A proper language comparison...
Peter Alexander
peter.alexander.au at gmail.com
Thu Jul 25 15:35:13 PDT 2013
On Thursday, 25 July 2013 at 20:28:54 UTC, bearophile wrote:
> Peter Alexander:
>
>> - What's safe and unsafe is very subjective.
>
> There are large bodies of people that count bugs in code, and
> correlate them with coding practices. They have created
> language subsets like C for automotive industry, C++ for
> aviation, code for space missions, Ada language and its
> successive refinements like Ada2012, SPARK subset of Ada. There
> are lot of people trying sideways solutions, at Microsoft
> (Spec#, Liquid typing, etc), dependent typing (ATS language),
> and so on and on, even Haskell variants. Lot of this stuff is
> not based on statistical data, but there is also some hard data
> that has shaped some of those very strict coding guidelines.

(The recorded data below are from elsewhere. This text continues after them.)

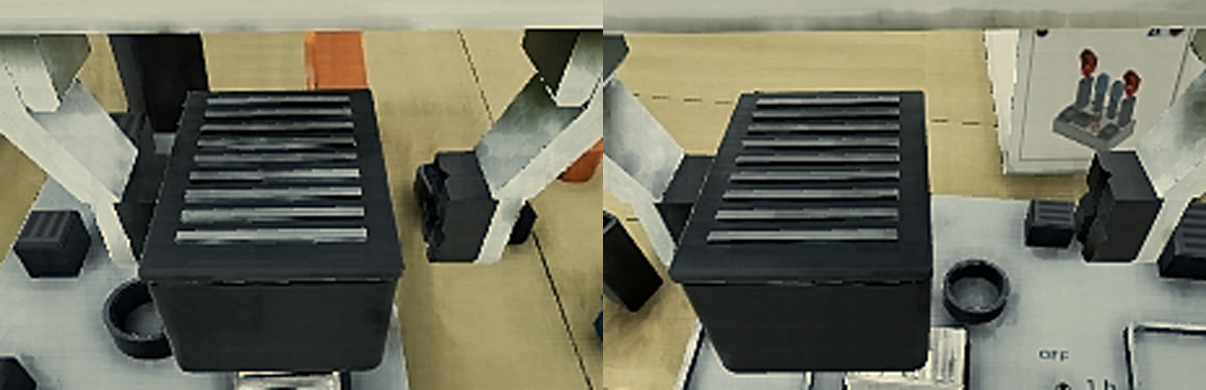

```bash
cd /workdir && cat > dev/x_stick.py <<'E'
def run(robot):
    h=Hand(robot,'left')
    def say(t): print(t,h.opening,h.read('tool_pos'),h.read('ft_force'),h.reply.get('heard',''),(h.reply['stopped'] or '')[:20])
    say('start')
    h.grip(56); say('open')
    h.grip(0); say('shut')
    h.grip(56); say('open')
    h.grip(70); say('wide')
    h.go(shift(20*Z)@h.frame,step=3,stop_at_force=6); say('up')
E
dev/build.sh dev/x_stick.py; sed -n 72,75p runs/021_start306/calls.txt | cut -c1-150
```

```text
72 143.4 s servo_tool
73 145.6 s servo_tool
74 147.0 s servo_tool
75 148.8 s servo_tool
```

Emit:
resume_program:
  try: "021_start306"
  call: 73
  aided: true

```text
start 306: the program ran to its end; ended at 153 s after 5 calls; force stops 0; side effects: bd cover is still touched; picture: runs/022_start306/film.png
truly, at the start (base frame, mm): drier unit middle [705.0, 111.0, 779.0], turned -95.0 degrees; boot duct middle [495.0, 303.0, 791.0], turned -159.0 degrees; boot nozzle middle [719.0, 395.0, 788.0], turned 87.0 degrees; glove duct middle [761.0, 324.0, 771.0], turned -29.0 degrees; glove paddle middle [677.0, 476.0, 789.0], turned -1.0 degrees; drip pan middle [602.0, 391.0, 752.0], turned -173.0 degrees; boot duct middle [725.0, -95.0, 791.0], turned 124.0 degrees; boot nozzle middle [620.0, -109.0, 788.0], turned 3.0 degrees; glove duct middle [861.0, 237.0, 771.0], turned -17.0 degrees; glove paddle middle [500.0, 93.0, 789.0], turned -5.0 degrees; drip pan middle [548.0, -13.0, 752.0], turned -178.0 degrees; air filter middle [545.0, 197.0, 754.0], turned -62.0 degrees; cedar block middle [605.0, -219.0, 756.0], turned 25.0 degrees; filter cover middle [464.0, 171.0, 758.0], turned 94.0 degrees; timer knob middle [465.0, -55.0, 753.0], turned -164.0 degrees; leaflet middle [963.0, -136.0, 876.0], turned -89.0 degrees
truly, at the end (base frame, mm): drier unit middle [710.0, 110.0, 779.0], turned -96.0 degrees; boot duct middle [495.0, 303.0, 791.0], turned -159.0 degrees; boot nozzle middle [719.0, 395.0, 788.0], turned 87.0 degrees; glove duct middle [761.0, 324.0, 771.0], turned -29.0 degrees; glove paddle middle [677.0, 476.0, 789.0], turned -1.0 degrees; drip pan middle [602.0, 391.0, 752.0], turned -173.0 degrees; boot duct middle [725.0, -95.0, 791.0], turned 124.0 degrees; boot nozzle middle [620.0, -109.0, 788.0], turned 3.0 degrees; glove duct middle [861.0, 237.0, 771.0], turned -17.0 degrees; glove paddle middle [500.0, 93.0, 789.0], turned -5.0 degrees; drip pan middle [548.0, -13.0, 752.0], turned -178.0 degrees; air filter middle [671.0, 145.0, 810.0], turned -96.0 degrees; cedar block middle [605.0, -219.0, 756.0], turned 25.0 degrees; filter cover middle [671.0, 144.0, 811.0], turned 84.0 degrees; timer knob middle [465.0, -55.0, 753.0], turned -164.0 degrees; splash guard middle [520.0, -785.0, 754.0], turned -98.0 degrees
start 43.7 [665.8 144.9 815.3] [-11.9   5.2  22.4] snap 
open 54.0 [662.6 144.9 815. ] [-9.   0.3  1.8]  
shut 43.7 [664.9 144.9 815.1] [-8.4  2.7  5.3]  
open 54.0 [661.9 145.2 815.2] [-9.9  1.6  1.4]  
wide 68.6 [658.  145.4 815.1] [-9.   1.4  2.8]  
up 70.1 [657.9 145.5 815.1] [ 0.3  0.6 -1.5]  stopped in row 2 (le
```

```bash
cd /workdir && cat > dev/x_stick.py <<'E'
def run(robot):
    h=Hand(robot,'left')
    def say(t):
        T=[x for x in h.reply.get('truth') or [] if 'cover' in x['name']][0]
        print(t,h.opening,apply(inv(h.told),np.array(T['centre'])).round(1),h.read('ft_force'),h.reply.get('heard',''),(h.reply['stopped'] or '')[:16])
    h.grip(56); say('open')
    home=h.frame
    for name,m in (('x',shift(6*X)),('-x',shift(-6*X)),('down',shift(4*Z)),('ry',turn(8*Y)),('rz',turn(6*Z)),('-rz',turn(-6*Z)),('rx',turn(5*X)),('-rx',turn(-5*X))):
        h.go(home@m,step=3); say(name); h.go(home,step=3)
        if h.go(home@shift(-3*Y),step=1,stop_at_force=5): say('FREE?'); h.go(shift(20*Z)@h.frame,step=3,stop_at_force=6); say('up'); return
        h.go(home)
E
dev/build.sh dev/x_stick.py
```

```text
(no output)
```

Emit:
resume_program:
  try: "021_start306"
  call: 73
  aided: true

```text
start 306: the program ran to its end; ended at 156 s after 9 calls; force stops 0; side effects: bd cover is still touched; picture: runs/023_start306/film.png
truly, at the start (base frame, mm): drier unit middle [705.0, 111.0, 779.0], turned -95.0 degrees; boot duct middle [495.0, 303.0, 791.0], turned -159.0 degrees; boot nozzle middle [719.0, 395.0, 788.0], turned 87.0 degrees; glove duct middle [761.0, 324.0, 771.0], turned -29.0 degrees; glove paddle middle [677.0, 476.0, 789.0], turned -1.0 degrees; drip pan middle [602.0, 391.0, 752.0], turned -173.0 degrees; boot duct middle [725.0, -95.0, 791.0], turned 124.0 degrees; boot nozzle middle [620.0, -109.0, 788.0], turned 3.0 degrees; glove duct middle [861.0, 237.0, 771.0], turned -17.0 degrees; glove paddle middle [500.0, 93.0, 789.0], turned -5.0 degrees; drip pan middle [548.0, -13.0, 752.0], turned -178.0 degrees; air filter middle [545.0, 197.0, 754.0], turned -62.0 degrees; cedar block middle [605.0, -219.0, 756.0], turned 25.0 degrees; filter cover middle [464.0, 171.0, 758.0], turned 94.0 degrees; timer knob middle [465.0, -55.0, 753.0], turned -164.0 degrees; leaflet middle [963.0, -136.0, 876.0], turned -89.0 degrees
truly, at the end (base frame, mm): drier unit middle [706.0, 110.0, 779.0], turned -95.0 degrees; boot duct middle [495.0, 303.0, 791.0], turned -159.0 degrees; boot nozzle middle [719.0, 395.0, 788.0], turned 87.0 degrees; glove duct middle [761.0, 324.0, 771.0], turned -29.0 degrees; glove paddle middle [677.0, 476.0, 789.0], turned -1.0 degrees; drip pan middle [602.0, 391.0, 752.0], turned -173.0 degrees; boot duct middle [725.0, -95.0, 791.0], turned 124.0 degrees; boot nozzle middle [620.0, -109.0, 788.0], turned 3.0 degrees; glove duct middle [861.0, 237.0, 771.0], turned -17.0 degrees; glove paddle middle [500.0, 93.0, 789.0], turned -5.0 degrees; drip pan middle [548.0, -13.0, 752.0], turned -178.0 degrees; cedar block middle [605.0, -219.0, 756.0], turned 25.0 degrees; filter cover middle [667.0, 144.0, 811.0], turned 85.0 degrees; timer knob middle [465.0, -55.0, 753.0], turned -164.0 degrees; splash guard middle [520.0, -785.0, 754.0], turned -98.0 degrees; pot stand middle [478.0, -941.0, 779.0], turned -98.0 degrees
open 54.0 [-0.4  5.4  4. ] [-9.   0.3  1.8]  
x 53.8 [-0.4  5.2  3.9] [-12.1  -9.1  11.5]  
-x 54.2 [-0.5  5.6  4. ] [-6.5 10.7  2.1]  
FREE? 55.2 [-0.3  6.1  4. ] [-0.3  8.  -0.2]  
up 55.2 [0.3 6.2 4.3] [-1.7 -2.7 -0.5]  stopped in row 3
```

> There are several serious studies in the field of coding
> safety. Dismissing all that decades old work with a 'very
> subjective' is unjust.
Allow me to put it another way by way of analogy: health. We know
from medical studies what kinds of things are healthy, and what
things are unhealthy. However, if I were to present 10 people,
and witness their actions for a week, would anyone be able to
accurately order them on their "healthiness"? Would every medical
expert arrive at the same ordering?
Maybe subjective is the wrong word to use. Maybe what I meant was
"difficult to quantify".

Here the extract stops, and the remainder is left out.